Nej, Panagbenga uli next month. The hottest time to be in Baguio (barring the holidays), and every election cycle now and then, subject to the (unwanted) presence of politicians hijacking the parades to campaign for their poll hopes.
In 2019, for instance, we had certified (cosmic profanity) senatorial hopefuls Revilla, Lapid, and Marcos (I was debating whether to put “the better one” or “the worse one,” but both are in my eyes—in this Personal Opinion space—bad) joining the parades despite a standing restriction on such politicking.
(In the interest of clarity: There are many politicians I dislike and worse, but that will only ever come out in my personal column space. Assume that my default stance on any politician is, at best, neutral leaning toward negative, laden with cosmic profanity.)

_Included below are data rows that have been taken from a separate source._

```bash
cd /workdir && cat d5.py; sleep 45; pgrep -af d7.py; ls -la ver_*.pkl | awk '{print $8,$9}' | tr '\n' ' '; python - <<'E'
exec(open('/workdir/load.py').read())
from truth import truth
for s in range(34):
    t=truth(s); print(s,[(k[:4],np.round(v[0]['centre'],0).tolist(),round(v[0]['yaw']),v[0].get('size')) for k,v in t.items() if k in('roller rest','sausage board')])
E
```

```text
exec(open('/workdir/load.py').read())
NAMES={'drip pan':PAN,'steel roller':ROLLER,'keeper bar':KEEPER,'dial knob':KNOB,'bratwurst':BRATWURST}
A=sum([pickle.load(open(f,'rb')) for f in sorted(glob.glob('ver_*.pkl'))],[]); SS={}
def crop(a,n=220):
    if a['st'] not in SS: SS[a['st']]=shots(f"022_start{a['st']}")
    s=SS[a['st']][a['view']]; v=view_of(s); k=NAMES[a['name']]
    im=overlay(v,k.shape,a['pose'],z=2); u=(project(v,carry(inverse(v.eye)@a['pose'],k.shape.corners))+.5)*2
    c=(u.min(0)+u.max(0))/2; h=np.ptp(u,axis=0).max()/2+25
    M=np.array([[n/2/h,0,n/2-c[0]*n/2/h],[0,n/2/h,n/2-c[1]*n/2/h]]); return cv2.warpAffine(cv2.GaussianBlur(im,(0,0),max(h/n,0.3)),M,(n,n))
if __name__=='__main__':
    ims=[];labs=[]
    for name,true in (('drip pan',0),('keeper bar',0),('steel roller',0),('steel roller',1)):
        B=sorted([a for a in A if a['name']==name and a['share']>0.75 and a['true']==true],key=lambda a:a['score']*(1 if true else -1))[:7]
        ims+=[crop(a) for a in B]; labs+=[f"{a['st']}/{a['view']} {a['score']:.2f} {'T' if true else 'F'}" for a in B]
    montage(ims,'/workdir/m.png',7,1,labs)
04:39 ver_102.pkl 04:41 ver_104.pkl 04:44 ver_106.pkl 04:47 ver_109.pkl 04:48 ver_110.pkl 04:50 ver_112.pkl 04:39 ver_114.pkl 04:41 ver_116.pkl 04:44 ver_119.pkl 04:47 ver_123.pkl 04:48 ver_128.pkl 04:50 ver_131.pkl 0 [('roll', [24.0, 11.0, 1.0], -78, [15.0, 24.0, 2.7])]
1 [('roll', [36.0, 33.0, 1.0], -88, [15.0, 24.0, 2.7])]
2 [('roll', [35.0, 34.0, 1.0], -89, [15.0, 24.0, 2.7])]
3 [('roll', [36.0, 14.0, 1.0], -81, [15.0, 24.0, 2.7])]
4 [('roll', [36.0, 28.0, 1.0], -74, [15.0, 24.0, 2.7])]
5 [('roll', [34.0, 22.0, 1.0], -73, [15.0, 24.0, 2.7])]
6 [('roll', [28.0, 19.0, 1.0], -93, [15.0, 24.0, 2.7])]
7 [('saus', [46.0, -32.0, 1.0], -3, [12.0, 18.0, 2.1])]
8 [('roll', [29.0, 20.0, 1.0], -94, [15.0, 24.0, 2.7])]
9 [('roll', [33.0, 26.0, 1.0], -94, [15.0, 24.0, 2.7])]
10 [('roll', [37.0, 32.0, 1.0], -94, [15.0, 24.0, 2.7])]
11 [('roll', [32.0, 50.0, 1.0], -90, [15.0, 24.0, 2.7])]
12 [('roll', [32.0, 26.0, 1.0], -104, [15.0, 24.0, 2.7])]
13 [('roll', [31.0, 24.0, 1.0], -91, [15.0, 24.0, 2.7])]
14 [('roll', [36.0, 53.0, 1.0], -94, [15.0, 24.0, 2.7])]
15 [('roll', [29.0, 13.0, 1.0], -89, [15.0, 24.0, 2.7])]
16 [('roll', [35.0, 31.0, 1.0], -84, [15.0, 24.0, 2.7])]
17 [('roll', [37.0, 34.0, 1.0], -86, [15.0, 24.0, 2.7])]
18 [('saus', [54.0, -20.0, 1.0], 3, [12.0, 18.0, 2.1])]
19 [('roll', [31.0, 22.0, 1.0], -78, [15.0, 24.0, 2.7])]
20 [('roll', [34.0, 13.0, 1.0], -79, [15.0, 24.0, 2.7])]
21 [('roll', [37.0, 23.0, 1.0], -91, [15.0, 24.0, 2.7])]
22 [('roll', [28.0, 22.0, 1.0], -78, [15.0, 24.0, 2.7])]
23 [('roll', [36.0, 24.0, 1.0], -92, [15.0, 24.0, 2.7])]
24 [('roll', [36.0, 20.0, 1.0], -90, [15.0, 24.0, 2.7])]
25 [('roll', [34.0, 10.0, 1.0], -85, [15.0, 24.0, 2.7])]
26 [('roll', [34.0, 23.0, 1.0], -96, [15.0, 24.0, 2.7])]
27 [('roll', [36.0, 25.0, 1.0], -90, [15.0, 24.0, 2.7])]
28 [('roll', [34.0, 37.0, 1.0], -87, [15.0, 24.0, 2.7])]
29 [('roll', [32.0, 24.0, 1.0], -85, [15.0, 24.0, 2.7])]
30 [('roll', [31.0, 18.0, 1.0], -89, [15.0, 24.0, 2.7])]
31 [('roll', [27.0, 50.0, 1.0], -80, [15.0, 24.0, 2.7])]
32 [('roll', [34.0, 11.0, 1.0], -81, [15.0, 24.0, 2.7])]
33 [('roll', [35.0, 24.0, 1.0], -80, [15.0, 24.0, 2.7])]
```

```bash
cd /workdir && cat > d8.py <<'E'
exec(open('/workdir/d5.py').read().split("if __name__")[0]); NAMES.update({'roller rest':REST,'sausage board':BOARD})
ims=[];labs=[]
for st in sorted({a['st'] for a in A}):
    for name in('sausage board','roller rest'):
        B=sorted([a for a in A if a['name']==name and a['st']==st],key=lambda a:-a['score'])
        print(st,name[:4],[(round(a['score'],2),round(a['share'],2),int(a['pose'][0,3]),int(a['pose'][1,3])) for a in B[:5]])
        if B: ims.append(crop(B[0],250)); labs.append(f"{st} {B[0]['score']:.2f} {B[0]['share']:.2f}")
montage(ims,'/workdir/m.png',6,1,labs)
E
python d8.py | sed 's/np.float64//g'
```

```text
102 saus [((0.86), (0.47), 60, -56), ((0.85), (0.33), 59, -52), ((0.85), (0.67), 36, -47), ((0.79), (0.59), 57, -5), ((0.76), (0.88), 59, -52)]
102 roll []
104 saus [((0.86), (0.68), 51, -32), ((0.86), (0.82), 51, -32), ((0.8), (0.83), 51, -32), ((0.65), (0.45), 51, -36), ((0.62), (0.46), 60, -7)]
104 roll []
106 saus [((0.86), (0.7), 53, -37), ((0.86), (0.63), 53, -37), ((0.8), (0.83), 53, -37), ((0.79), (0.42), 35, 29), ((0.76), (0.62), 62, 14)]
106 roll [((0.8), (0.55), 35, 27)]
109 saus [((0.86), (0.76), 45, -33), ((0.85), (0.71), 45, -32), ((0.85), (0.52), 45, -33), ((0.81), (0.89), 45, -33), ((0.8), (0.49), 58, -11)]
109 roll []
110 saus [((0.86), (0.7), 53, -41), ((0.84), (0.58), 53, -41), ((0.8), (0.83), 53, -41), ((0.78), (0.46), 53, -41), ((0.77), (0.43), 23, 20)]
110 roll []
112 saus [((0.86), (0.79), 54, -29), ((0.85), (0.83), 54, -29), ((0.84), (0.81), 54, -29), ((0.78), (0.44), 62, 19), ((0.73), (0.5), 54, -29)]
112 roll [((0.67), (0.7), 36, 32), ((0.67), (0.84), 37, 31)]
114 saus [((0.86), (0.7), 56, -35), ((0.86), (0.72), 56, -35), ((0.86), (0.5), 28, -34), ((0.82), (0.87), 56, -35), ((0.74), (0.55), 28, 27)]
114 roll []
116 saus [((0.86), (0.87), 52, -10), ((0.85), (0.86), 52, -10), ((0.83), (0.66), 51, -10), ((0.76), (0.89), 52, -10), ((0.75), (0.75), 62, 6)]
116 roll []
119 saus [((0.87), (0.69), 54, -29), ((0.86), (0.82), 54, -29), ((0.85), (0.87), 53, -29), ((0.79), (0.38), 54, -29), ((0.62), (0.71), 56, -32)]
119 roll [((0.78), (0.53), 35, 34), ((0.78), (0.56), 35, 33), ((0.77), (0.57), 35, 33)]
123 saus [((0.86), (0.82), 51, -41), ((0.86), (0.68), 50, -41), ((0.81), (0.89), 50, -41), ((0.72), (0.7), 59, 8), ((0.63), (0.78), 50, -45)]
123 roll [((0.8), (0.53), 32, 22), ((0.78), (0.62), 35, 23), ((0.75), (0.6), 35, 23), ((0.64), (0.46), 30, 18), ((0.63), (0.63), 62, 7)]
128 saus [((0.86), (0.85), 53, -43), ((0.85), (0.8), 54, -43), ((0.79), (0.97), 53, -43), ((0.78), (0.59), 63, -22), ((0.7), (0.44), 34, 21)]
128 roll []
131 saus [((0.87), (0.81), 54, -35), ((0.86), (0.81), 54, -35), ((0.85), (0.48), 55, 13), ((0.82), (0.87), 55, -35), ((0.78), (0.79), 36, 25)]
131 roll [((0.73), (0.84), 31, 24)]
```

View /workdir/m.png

Quoting an article from the Inquirer in 2019: “BFFFI stipulated in its rules that ‘no political personalities may join the Grand Parades in any form or manner, except for incumbent local officials of the city of Baguio, from the present serving congressman, mayor, vice-mayor, councilors and barangay captains, and chairpersons.’”
Given that the Panagbenga is the big thing of Baguio in terms of tourist-drawing and city-specific traditions, it is clearly a desirable advertisement space if you could finagle it. Arguably, showing up hurts your chances because people will think you are epal, but I feel it in my bones. Someone will try something. It’s just too many eyes to pass up.
And we should prevent this! We should not allow politicians who intend to profit off of their position to hijack a sacred tradition and its values of profiting off of tourist fascination and commerce.
I assume here that people who attempt such a thing will be those with ulterior motives, largely because the “good”—presenting politicians in this country have a vested interest in retaining pristine reputations. Even when it is to their ultimate detriment.
Panagbenga is a massive cultural phenomenon (in Baguio), and while us disgruntled locals would largely just deride it as yet another source of carmaggeddon, of being the same stalls over and over, of being shawarma in bloom, we cannot deny the sheer pull the festivities (somehow) have on the tourist population.
With the eyes of the people comes sheer untapped potential, sheer economy. In 2024, the parades alone drew some 52,000 people—a testament to the tenacity and ingenuity of an ungodly mass of flesh squeezing into a single district in a city designed for less people than they had—wanting to see some cool floats and flowers.
There is a beauty in that, in the public coming together to witness a few minutes of some cool arts and crafts that are increasingly corporate march down a busy thoroughfare. A certain innocence at odds with the irritation of us crammed residents.
At the very least, that little shred of innocence is already founded on the back of consumerism. Let’s not sully it more with politics.